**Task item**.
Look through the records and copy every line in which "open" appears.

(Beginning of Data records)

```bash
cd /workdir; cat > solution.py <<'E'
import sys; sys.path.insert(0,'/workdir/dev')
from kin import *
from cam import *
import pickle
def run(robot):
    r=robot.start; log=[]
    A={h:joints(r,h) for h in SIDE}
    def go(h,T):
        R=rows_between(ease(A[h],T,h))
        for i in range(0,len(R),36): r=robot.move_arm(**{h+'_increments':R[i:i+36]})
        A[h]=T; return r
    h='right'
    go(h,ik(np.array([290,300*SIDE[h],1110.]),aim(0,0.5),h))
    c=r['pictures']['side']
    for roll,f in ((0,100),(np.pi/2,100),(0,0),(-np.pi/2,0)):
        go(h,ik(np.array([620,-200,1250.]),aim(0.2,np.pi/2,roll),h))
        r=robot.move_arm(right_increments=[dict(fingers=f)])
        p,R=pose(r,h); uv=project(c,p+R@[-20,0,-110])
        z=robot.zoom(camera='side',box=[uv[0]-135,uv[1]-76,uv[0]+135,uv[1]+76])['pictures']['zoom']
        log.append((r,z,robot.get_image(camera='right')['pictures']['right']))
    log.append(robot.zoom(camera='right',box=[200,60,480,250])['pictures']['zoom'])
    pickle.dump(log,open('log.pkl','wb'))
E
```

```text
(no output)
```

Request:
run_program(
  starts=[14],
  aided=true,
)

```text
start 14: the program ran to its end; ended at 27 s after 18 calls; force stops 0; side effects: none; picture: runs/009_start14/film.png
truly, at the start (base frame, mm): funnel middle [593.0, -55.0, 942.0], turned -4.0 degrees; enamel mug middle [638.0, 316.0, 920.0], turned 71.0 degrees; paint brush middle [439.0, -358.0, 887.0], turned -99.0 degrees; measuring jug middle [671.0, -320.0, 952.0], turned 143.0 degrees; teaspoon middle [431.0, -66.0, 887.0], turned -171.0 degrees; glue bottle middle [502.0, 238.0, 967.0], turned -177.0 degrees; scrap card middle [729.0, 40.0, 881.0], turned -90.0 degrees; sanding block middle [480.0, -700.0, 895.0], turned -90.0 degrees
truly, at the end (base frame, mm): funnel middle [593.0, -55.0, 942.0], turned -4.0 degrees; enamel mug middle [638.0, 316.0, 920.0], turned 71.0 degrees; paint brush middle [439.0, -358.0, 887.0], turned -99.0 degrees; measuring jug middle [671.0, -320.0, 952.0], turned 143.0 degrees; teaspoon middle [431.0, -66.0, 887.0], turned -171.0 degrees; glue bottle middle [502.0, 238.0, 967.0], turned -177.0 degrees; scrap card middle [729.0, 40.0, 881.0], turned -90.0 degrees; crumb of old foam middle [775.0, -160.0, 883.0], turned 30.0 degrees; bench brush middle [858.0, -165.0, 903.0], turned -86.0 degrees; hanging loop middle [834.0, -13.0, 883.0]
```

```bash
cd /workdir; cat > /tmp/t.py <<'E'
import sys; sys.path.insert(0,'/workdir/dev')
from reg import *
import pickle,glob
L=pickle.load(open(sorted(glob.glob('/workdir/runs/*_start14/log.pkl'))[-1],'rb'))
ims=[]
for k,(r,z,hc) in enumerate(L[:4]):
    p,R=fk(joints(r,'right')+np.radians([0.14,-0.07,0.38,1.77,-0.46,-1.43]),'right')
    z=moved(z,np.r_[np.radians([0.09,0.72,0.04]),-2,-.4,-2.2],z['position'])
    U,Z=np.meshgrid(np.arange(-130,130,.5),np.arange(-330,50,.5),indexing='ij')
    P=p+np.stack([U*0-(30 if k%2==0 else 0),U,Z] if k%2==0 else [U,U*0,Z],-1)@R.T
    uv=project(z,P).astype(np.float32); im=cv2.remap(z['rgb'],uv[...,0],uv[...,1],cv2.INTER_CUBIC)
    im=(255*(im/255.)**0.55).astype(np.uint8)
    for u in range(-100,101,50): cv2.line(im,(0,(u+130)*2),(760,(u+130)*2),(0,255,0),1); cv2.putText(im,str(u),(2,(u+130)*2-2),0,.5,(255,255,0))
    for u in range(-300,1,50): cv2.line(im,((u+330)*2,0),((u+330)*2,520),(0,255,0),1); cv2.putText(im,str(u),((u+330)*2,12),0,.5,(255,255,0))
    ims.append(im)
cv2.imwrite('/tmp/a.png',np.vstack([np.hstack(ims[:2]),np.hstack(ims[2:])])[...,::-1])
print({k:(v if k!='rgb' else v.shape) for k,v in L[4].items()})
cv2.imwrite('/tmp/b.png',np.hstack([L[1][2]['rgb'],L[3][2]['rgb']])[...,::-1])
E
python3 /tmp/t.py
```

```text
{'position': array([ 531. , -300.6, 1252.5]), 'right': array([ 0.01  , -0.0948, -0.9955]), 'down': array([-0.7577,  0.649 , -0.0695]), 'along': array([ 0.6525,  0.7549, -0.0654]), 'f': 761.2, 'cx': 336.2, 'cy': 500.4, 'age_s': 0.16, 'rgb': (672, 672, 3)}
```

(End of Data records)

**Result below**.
    pickle.dump(log,open('log.pkl','wb'))
L=pickle.load(open(sorted(glob.glob('/workdir/runs/*_start14/log.pkl'))[-1],'rb'))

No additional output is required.